Опасаясь, что меня примут за воровку, я с опаской выглянула из-за двери. Рабочие до сих пор стояли спиной, курили и разговаривали. Я почти на цыпочках выскочила и побежала к машине. На ходу сняла рабочую куртку и бросила ее на ограждение. Плюхнувшись на сидение автомобиля, я хлопнула дверью, завела двигатель и, в изнеможении, откинулась на спинку кресла. В это время к группе рабочих подошел еще один, что-то сказал, и они начали расходиться, разбирая инструменты. Хозяин куртки снял ее с забора, хотел надеть, но вдруг удивленно посмотрел, будто не узнал, поднес к лицу и принюхался. Потом удивленно помотал головой и надел. Я пристегнулась и выехала со двора.

Дома меня застала интересная картина – Анна Григорьевна сидела на стуле и отдавала распоряжения, а Марго, обсыпанная мукой, сосредоточенно что-то вымешивала в кастрюльке. Она была еще бледна, но выглядела горазд лучше. Я протянула ей альбом. Марго выронила ложку и обхватила меня двумя руками. Когда она подняла глаза, они блестели, но на губах была улыбка.

– Спасибо, Наточка, – голос ее срывался. Я улыбнулась старушке.

– Эх, Маргарита Филипповна, – сказала я с укоризной, – была б я воришкой, хорошо бы поживилась у вас, – и потрясла пакетом.

Марго только махнула рукой.

– Наточка, ценность не в деньгах. Да и что, у меня, старухи, взять? Несколько бусин? Мои родители во время войны обменяли много драгоценностей на хлеб, потому и выжили.

Она запустила руку в пакет, вытащила колье и протянула мне.

– Возьми, дорогая.

Я, ошалев, помотала головой.

– Маргарита Филипповна, я не могу!

– Можешь, можешь, считай, это тебе память обо мне. Алеша, когда подарил мне эти бусы, сказал их надо все время греть человеческим теплом, а я уже давно не ношу. Возьми, прошу тебя!

Я взяла связку круглых жемчужин и мне показалось, что они стали теплее в моей руке.

– Спасибо! – я судорожно сглотнула.

– Носи на здоровье, – Марго улыбалась. – Колечко только оставлю, память об Алешеньке.

И так бы мы долго стояли, растроганные моментом, если бы Анна Григорьевна не напомнила, что пирог не будет ждать. Марго ойкнула и схватила свою кастрюльку.
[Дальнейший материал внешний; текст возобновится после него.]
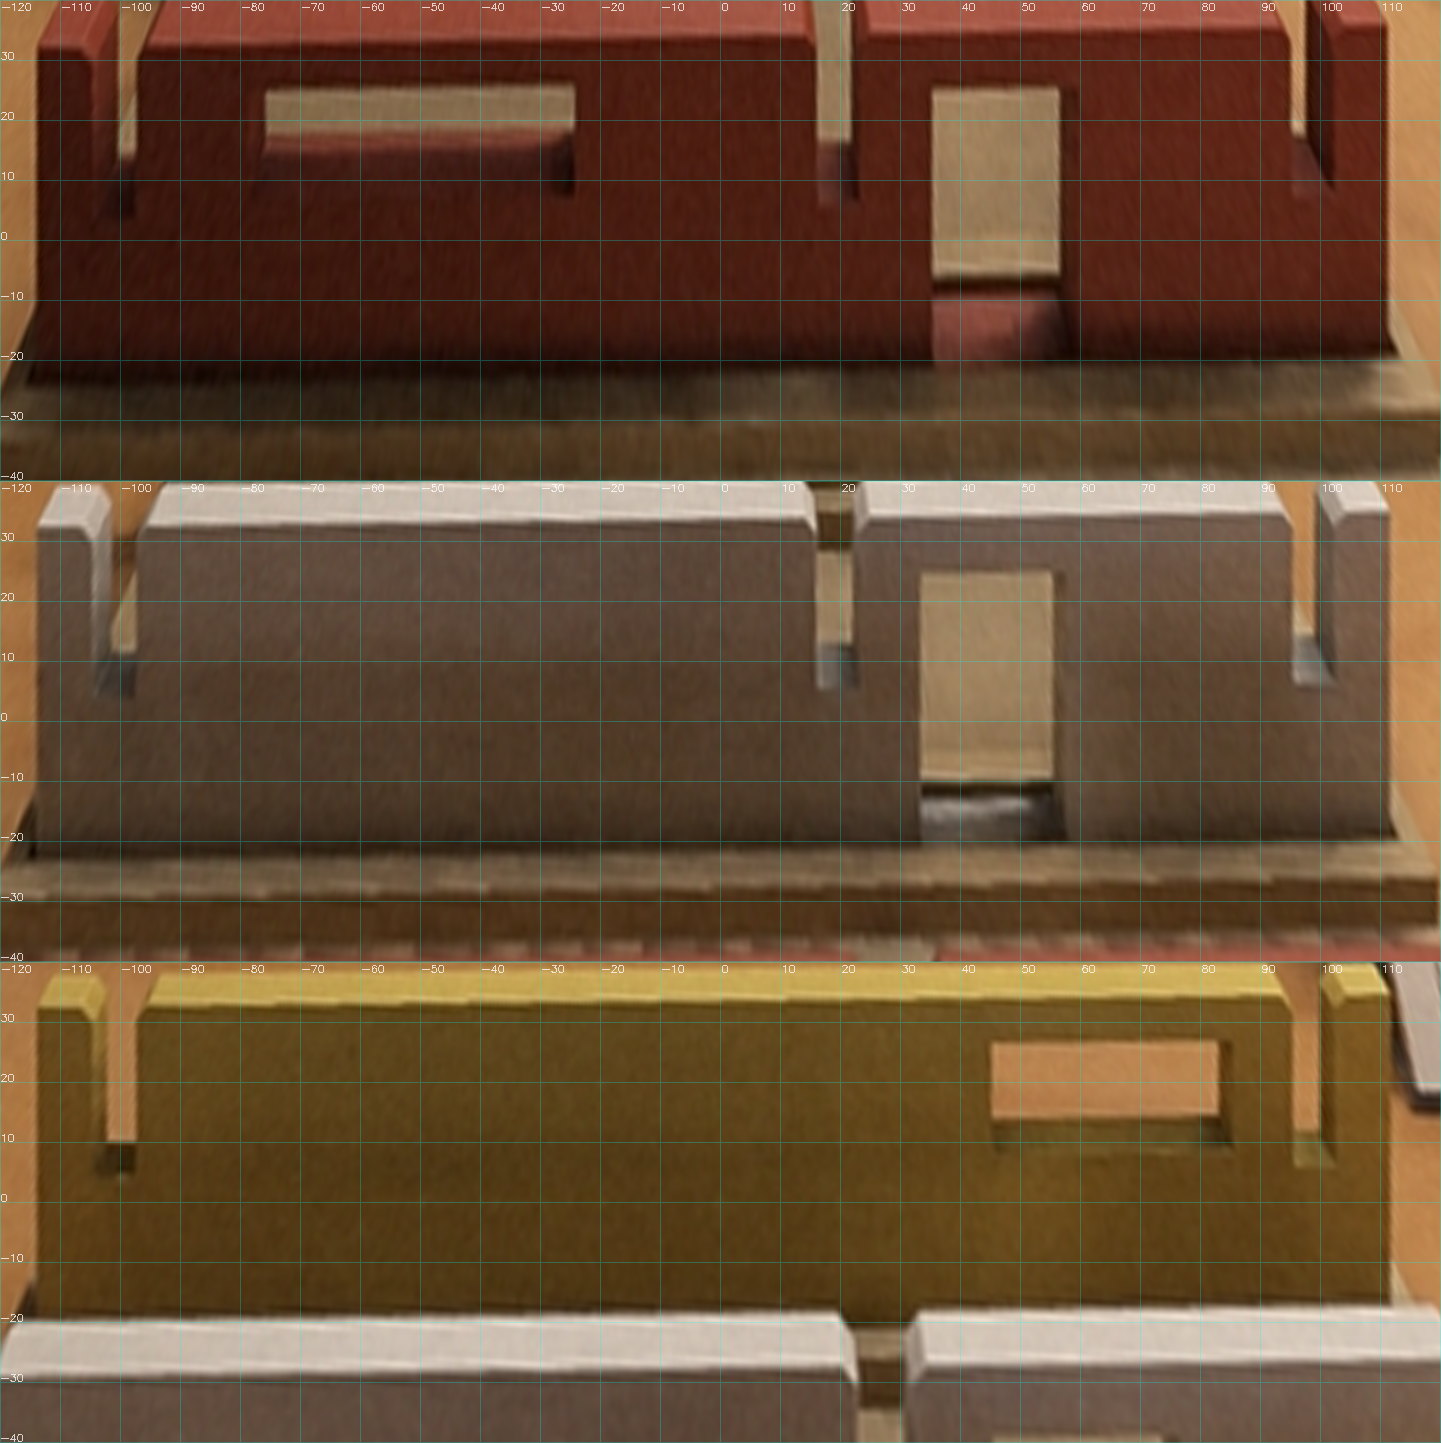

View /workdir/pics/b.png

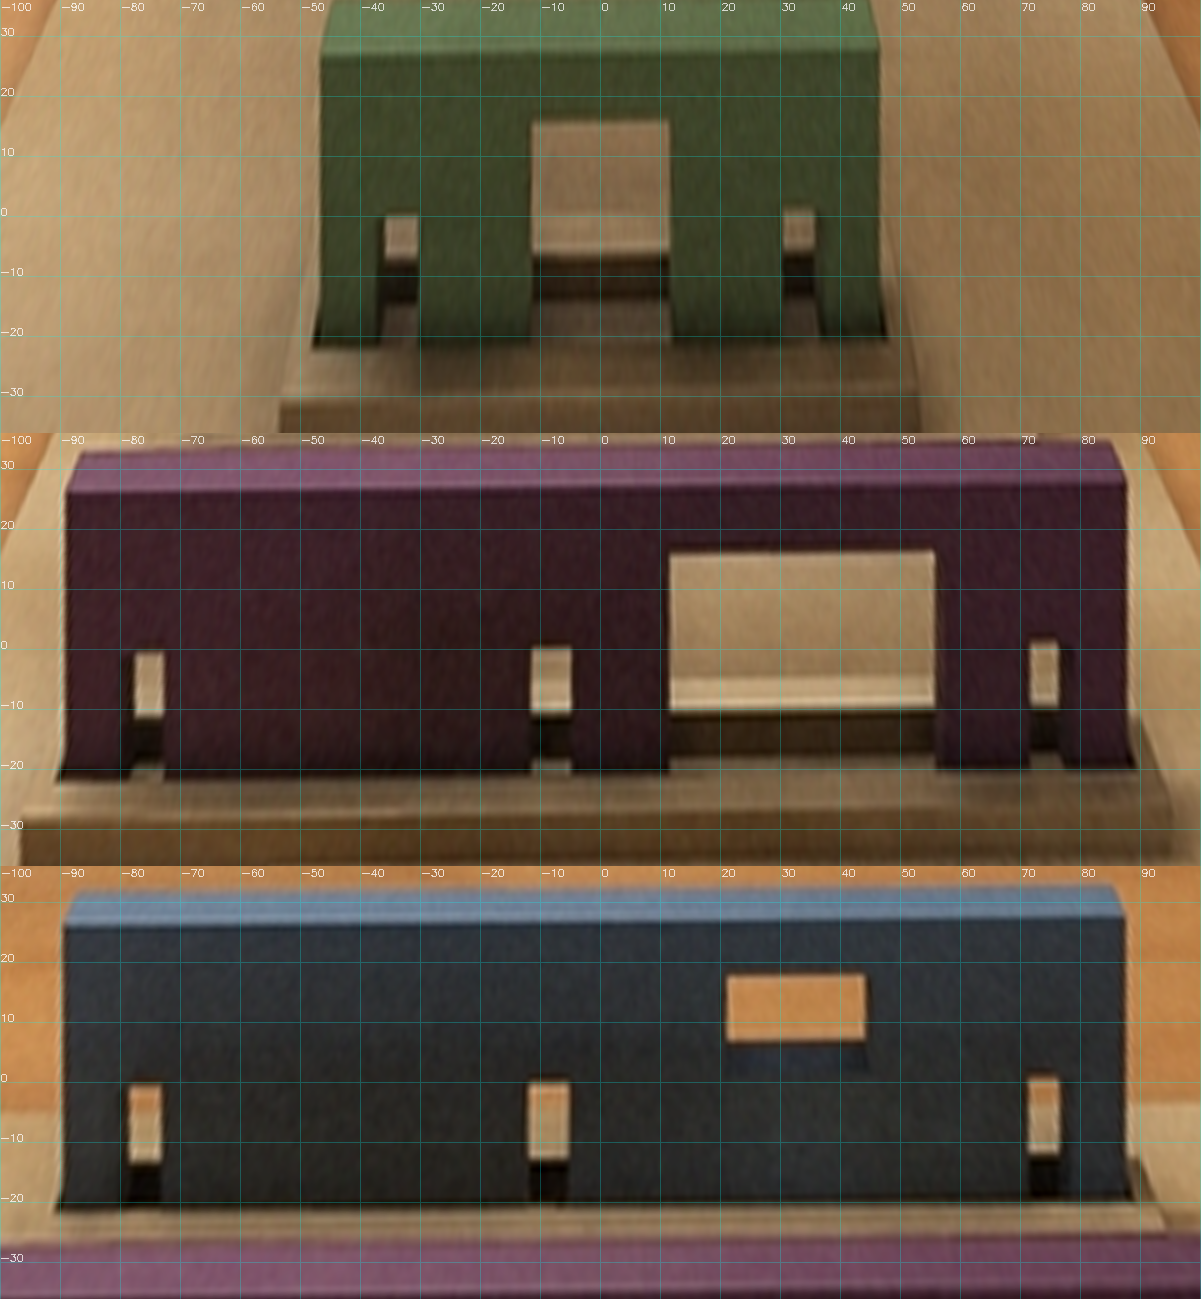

Оставалось еще одно важное дело. Позвонив в приют для животных, я договорилась со специалистом, и вместе мы поймали бродяжку. Ветеринары взяли анализы и успокоили меня, что бешенства нет. За небольшой взнос она осталась жить в приюте. Кусачку отмыли, подлечили, и из грязной побирушки она превратилась в симпатичную лохматую дворняжку.

Через неделю Анне Григорьевне сняли повязку с руки. А еще через три недели и гипс. К этому же времени закончили восстанавливать Маргошин дом, подключили электричество, вставили окна. И даже двор убрали так, что почти ничего не напоминало об аварии.

Однажды раздался звонок домашнего телефона. Дима снял трубку.

– Маам! Тут звонят из приюта!

– Какого приюта? – я удивилась, а потом вспомнила, – Ааа! Из приюта! И что хотят?

– Сказали, что у нас родились щенки!